Implementation of a non-blocking dictionary.
https://www.nuget.org/packages/NonBlocking

NonBlocking dictionary:

• NonBlocking dictionary has the same API as ConcurrentDictionary.
• No locks are taken during any operation including Get, Add, Remove, internal resizes etc...
• While multiple threads accessing NonBlocking dictionary will help each other in operations such as table resizing, there is no dependency on such behavior. If any thread get unscheduled or delayed for whatever reason, other threads will be able to make progress independently.

There is a subtle difference in when keys are unreferenced after Remove. ConcurrentDictionary drops keys eagerly on Remove, while in the case of NonBlocking dictionary only the value is removed and the corresponding key is dropped lazily.

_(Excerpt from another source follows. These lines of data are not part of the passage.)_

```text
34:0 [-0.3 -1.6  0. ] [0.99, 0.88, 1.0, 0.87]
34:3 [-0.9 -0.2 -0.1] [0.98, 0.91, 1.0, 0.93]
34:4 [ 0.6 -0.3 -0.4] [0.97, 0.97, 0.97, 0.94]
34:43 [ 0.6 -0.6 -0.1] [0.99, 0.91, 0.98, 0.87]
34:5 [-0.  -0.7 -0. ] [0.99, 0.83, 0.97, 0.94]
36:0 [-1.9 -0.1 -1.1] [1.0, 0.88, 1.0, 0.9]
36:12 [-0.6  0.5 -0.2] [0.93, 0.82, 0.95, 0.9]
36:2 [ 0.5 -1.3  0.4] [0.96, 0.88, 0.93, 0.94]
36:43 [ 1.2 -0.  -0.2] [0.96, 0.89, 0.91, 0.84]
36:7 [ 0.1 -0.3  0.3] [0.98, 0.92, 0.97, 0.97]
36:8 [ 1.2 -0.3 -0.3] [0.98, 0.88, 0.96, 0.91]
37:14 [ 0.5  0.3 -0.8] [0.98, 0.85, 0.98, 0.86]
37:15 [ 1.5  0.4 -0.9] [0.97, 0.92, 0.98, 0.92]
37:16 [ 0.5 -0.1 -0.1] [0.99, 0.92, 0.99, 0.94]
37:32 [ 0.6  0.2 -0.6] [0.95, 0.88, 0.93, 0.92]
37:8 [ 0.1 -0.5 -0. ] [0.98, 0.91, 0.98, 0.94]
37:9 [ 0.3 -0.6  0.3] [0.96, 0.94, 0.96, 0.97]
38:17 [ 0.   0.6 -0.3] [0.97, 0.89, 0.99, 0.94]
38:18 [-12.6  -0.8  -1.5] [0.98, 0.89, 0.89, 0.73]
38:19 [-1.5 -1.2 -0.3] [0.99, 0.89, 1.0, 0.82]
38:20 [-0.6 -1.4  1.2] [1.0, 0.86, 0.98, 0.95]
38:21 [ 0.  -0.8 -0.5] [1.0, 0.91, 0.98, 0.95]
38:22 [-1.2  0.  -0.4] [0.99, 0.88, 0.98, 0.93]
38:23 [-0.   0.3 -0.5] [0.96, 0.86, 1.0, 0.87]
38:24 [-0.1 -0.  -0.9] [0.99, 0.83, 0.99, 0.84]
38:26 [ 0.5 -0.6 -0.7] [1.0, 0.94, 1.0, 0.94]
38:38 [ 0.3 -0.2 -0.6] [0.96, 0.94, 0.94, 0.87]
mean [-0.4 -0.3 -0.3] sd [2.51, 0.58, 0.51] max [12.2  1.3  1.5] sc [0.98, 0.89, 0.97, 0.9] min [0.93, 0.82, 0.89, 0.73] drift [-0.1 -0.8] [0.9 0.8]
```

ConcurrentDictionary performs Remove under a lock and as such it can expell both the key and the value "atomically". That is not the case for NonBlocking dictionary and thus only values are immediately removed. The corresponding dead key will remain in the dictionary and may become live again after a corresponding Add, or, if still dead, "shaken off" when there is a shortage of free slots.

In code that uses Remove and is sensitive to when keys become GC-unreachable, like if keys have finalizers or can reference large object graphs, the laziness of Remove could be a problem.

Core algorithms are based on NonBlockingHashMap, written and released to the public domain by Dr. Cliff Click. A good overview is here https://www.youtube.com/watch?v=HJ-719EGIts

Most differences of this implementation are motivated by the differences in provided and expected APIs on .Net platform. In particular:

• .Net has structs and reified generics.
• platform APIs such as Interlocked.CompareExchange have differences.
• ConcurrentDictionary API differs from a typical java dictionary.

Memory model is assumed to be weak and honoring indirection data-dependency (should work on ARM, but not yet tested).

On most operations NonBlocking dictionary is faster than ConcurrentDictionary.
It is particularly faster in write-heavy scenarios.
NonBlocking dictionary scales linearly with number of active threads if hardware permits.

The test machine is
Intel(R) Xeon(R) CPU E5-2698B v3 @ 2.00GHz Sockets: 2 Virtual processors: 32.

The benchmarks perform various operations on {int --> string} dictionaries and run as 64bit process.
Y - number of operations in 1000000 ops per second.
X - number of threads

One interesting observation - An average Add operation on a clean dictionary results in a cache miss and access to RAM. Another access is accrued on average due to double-up resizes. As a result, at some point Add can unavoidably be limited by the throughput of memory accesses.

The limits of the hardware are more pronounced on the next chart where reads are done off a fresh table, not yet in a local CPU cache. The scenario is dominated by uncached reads and is bounded by about 32 MOps/second.
Since Add, on average, requires two uncached accesses, it seems to operate close to the hardware limits.